At her home studio, a painting is propped on the wall. Thick brush strokes layer violet, teal and gray into the appearance of a hat-draped silhouette holding a bouquet. It is a visual the viewer might have to confirm with McLoughlin herself.

“Yes, it is a woman holding flowers,” she laughs. “It’s actually called, Have You Seen Her?”

Yellow Bird has a similar approach, once the eyes focus on the subject. Much like waking up in the middle of the night, bleary eyed as objects slowly take shape, McLoughlin’s work comes into focus the more you look at it. This is evidenced in her Faceless series, which began as a Christmas card.

“My husband said to me, ‘Why don’t you do a church with a bunch of people walking up to the church?’ and I said, ‘Because I don’t do realistic.’ What I did was my version of the church, and these were the people,” she says. “Some people say they look like candles and that’s fine. I love when people see different things in my art.”

Yellow Bird, 24 x 24 inches, mixed media on canvas.

While today her paintings celebrate nature and color, her creativity originated from photography. She received a camera as a child, and working with film became a passion, including experimenting with development techniques later in life. After her children left for college, she decided it was time to finally pursue her creative dreams. She enrolled at Notre Dame of Maryland University, double majoring in photography and studio art.

“As cameras went more digital, I felt I had to focus more if I wanted to be a painter,” she says. “I had to paint more and not split the time. That’s why I gave up the photography; I never really went back for a while.”

So Simple Then, 10 x 10 inches, mixed media on canvas.

That is until she received a Christmas card with a black and white photograph of her and her two sisters captioned, “Sisters, dolls, life was so simple.” This inspired a mixed media series utilizing family photographs and abstract art.

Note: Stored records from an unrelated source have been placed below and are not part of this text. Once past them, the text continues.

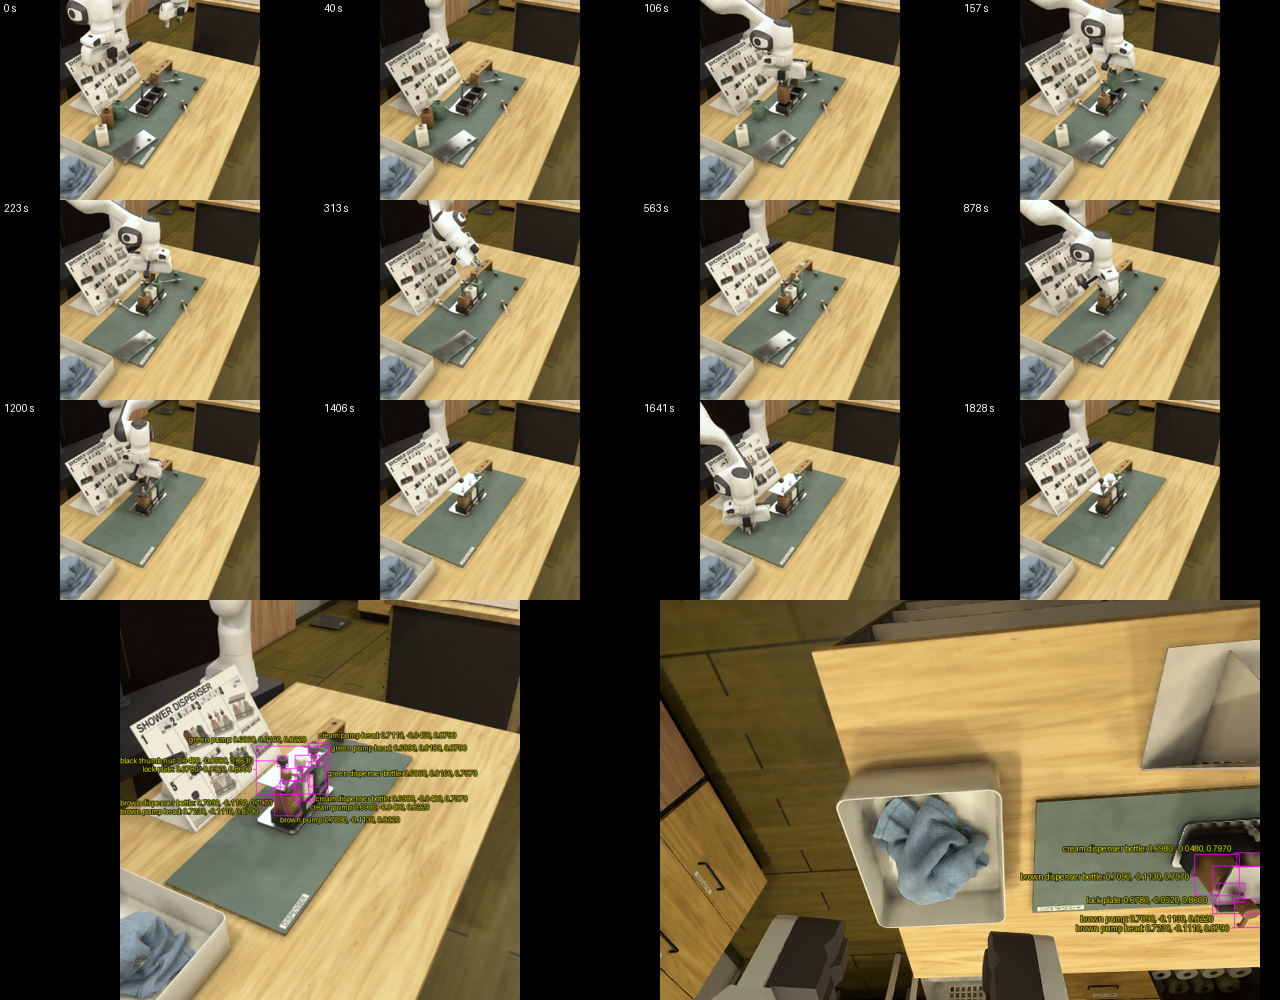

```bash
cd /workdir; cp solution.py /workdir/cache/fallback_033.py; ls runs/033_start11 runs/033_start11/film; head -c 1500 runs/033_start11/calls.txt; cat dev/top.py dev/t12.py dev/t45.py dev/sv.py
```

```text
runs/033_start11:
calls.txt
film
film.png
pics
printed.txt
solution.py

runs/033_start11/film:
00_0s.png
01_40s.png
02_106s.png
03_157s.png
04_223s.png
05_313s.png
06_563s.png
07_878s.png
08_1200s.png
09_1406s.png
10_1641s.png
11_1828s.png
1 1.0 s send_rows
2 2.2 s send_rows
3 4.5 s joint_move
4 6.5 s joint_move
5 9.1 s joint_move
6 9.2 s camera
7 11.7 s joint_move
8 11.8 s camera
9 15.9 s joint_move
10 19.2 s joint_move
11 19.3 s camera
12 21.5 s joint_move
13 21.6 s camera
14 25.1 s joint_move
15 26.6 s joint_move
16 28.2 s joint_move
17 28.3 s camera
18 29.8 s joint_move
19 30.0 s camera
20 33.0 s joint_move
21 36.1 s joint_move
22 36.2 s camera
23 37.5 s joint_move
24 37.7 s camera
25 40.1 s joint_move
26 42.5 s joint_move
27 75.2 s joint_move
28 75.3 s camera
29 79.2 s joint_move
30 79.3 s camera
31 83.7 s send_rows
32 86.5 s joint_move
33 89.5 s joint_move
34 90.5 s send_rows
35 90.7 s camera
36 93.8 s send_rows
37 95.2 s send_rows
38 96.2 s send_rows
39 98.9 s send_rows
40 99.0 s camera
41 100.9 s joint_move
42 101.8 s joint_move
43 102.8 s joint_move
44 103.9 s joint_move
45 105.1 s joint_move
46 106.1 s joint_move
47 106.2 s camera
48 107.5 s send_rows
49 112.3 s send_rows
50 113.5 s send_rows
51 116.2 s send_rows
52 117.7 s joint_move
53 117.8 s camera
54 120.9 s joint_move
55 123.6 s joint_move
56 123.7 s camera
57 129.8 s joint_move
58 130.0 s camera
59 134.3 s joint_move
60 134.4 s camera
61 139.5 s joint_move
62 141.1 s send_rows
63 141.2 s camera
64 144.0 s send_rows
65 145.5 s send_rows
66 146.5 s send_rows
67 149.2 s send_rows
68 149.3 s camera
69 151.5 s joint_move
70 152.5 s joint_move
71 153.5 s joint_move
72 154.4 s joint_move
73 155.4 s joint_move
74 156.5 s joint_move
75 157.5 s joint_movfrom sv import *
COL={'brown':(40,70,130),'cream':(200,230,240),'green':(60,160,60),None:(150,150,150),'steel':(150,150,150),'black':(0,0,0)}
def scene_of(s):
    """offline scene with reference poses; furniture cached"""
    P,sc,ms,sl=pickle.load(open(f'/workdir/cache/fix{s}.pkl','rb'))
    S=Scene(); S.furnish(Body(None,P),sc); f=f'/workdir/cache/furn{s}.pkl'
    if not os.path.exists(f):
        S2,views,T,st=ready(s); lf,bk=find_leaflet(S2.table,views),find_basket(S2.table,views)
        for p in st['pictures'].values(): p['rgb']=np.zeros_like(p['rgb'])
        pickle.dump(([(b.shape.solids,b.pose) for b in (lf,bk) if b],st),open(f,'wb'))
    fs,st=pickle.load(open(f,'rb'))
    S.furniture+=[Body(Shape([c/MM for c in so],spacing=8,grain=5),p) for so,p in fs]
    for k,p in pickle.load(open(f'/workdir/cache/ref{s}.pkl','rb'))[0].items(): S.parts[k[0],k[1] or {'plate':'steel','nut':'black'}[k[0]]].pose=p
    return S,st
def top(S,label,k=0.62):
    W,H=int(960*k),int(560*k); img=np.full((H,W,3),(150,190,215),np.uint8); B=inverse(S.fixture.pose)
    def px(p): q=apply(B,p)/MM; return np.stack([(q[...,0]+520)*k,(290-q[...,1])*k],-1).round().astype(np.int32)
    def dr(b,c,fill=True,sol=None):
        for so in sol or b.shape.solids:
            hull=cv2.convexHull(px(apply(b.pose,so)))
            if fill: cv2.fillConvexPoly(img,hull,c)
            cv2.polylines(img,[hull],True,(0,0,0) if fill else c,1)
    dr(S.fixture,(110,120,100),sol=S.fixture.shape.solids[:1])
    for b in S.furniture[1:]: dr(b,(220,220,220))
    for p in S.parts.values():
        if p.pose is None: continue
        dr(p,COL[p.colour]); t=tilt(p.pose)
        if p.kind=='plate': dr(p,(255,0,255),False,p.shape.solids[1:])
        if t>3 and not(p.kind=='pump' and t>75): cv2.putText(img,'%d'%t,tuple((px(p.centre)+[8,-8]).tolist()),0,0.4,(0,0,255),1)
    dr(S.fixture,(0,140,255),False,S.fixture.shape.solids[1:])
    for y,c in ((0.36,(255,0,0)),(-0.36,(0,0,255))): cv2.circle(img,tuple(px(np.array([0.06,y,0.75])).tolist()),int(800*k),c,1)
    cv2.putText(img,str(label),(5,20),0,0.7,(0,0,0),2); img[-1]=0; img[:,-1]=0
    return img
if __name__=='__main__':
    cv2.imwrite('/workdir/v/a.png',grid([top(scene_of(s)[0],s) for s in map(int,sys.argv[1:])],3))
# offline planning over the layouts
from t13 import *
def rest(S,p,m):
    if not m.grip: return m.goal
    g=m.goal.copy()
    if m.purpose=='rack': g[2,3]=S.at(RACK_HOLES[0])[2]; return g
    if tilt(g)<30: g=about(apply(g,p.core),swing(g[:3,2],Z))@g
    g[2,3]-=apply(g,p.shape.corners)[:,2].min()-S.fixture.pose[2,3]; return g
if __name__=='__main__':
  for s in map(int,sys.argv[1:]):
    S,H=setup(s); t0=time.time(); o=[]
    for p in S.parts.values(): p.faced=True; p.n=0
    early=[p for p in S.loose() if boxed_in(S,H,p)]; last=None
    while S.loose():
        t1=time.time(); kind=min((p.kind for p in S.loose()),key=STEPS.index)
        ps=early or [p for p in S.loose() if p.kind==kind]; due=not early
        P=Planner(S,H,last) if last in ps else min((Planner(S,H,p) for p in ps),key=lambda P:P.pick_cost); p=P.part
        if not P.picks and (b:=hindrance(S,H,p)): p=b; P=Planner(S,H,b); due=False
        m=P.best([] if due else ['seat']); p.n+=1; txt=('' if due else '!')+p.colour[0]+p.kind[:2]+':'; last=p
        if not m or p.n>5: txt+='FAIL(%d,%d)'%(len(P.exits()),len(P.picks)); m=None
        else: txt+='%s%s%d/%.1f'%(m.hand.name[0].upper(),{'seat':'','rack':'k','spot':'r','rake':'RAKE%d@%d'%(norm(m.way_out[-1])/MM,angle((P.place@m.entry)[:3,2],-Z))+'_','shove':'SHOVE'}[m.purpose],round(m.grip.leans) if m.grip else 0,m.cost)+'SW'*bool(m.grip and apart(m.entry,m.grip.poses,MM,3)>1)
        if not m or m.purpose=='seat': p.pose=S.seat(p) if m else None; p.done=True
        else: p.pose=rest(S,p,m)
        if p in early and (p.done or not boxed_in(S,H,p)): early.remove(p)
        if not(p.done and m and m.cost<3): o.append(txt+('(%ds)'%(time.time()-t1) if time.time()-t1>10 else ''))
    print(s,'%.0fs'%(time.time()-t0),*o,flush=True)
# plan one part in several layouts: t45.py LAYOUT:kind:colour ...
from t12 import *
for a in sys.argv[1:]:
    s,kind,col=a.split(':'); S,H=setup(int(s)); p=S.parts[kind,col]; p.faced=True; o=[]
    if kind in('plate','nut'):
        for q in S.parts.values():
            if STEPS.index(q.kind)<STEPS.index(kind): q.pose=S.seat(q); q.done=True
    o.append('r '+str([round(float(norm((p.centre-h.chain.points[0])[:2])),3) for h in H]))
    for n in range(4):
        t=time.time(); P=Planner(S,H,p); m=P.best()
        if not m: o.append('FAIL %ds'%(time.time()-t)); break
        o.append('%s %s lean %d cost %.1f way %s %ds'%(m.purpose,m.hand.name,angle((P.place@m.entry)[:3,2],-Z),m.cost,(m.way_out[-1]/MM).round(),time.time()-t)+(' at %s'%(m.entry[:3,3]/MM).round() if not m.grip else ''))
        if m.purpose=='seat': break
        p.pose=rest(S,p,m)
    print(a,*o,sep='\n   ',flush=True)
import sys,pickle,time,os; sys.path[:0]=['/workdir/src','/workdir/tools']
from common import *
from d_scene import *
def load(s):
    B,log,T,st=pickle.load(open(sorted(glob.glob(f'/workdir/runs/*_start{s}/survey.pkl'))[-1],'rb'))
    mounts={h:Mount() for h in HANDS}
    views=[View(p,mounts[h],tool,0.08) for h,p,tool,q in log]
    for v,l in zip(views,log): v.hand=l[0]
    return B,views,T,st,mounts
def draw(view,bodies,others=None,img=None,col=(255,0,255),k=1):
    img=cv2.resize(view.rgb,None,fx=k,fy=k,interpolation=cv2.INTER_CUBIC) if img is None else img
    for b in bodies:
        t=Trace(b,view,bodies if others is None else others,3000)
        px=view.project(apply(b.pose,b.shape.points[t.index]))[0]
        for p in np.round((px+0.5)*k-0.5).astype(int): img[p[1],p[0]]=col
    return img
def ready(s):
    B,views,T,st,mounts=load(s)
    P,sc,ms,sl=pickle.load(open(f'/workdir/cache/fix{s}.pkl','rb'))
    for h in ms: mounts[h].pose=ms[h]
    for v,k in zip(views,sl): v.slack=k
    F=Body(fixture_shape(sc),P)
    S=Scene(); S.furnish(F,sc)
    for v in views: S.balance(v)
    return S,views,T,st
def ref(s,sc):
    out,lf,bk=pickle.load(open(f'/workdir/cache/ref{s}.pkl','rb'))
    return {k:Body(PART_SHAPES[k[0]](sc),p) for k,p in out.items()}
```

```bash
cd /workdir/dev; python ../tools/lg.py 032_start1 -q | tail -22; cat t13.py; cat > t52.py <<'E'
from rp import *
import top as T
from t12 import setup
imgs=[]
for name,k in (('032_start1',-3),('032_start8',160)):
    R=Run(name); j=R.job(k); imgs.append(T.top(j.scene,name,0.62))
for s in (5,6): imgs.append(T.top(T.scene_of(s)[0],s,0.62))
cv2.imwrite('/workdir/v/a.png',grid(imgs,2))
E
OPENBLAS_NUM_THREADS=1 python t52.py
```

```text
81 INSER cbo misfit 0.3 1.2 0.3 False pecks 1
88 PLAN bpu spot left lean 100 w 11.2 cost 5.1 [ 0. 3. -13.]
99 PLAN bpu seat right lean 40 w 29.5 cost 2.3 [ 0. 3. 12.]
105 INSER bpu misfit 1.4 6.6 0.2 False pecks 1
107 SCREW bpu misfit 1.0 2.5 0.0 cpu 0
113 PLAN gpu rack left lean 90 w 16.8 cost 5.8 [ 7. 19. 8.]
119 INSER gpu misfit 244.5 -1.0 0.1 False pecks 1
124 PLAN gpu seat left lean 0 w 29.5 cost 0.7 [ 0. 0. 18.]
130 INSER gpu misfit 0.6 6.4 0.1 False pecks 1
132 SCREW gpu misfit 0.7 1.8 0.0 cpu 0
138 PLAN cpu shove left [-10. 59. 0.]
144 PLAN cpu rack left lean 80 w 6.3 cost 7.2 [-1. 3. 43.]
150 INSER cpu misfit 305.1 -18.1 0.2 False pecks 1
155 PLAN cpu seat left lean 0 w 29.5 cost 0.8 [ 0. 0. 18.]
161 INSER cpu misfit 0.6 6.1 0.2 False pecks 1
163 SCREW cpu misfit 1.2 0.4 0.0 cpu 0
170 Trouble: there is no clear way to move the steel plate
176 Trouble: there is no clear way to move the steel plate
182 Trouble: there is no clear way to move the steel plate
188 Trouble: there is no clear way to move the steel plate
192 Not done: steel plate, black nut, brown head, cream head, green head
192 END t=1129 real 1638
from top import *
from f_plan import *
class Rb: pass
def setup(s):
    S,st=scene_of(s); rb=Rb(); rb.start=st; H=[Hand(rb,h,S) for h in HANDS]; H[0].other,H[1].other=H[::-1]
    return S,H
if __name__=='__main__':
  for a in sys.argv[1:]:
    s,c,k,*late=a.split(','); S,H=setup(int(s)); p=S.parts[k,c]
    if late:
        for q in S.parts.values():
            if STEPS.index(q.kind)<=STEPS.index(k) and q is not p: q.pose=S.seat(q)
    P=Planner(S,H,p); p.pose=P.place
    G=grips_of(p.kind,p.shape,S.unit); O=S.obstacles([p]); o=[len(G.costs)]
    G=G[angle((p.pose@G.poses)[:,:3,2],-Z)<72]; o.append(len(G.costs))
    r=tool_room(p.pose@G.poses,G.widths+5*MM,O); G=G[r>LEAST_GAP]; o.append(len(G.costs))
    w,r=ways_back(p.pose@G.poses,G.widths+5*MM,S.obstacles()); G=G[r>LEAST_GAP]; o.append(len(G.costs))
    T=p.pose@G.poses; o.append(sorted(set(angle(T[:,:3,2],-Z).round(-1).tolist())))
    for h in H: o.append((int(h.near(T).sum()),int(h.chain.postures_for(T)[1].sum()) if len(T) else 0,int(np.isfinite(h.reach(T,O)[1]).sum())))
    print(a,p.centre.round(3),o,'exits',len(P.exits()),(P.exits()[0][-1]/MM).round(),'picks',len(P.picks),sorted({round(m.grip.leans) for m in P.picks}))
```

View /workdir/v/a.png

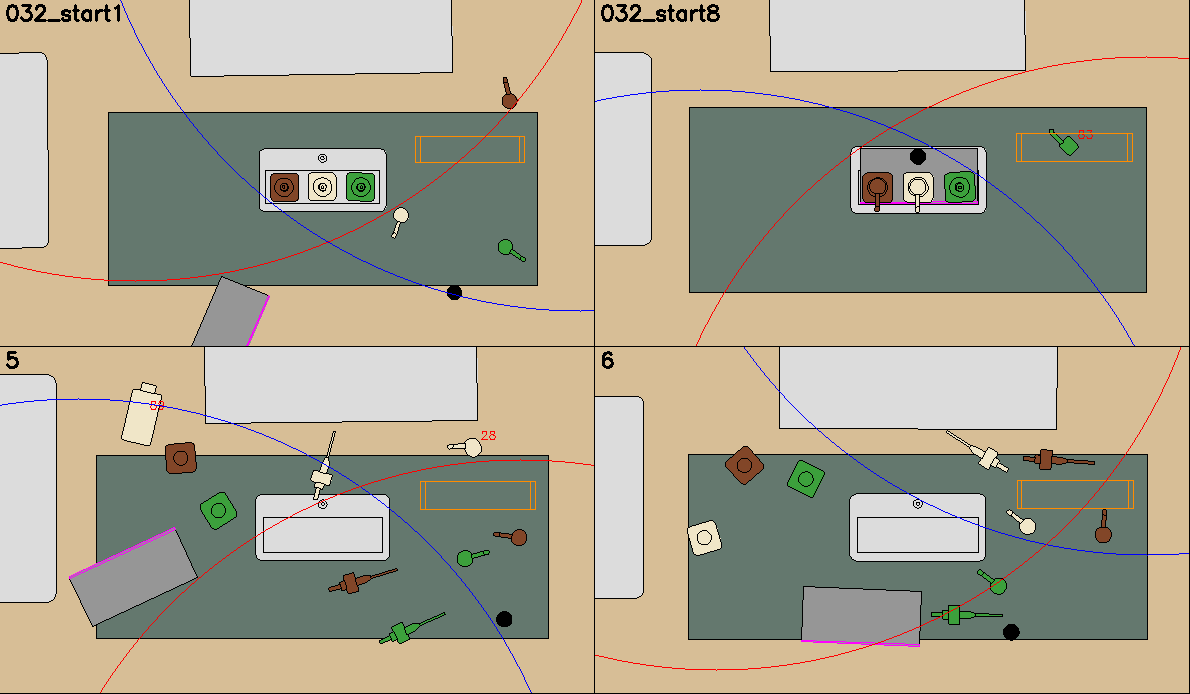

She included the photo her sister sent in So Simple Then.

“The photo transfer exhibit at Art in Bloom was so meaningful to me,” she says. “It’s my ancestors, it’s my story. I loved seeing the people come in and remember their own stories and share their own stories, too.”

Today, her art is mainly acrylic on canvas. In her studio, two separate works-in-creation sit on easels with finished canvases against the wall. Post-it notes line her desk. She points to one, then reads out loud.

“Monet said, ‘I perhaps owe having become a painter to flowers.’” McLoughlin pauses. “I love flowers and nature. There’s so many flower paintings but these aren’t any particular flower. They grow in my head, they grow on the canvas.”

Most of her work starts without a plan. In her floral abstracts, the flower blossoms after paint, revealing itself amid lush brushstrokes. Angel Eyes and Ups and Downs display a self-taught technique.

“I’ll take a brush with just water and go down the canvas,” she says. “Then I take the [paint] loaded brush and put it up there; it trickles down the wet line. You see a lot of paintings with drips. Maybe because I’m a neat freak, I let them be loose then go over them and sharpen them up.” 

The Ties That Bind, 24 x 12 inches, acrylic on canvas.

For a self-declared perfectionist, there’s a comfortable chaos in both her florals and semi-abstracts. Papier-mâché adds a cosmos-like texture to The Ties That Bind. Loud and Clear and Side by Side showcase non-descript florals against tangible objects like a flower vase or windowpane. Her process starts with disorder then she reins it in with small brushstrokes and detail.

Exhibiting her love of nature, McLoughlin’s semi-abstracts possess an idea of the woods or changing seasons. In Gatekeepers, deep tree roots, reflections of water, and a black forest represent a land time forgot. The diptych Far and Wide shows rolling hills, sunset shades, and tree lines separating the two. When Eclipse Gallery asked her for a piece similar to Golden Rain Tree, she agreed to create something like it, but her process doesn’t involve making exact duplications.

“My process is very freeing,” she says. “It does its own thing. It’s hard to explain. I’m a very meticulous person and this is my license to do whatever I want, however I want.”

Diptych, Far and Wide II, 16 x 20 inches each, acrylic on canvas.

Much like how her subjects take shape after the paint, McLoughlin’s style is evolving.

“Sometimes I get tired of florals and sometimes I get tired of the trees,” she says. “I never get tired of the abstracts, but I don’t want to be stuck in that. I want to continue to have fun and experiment, to learn and grow.”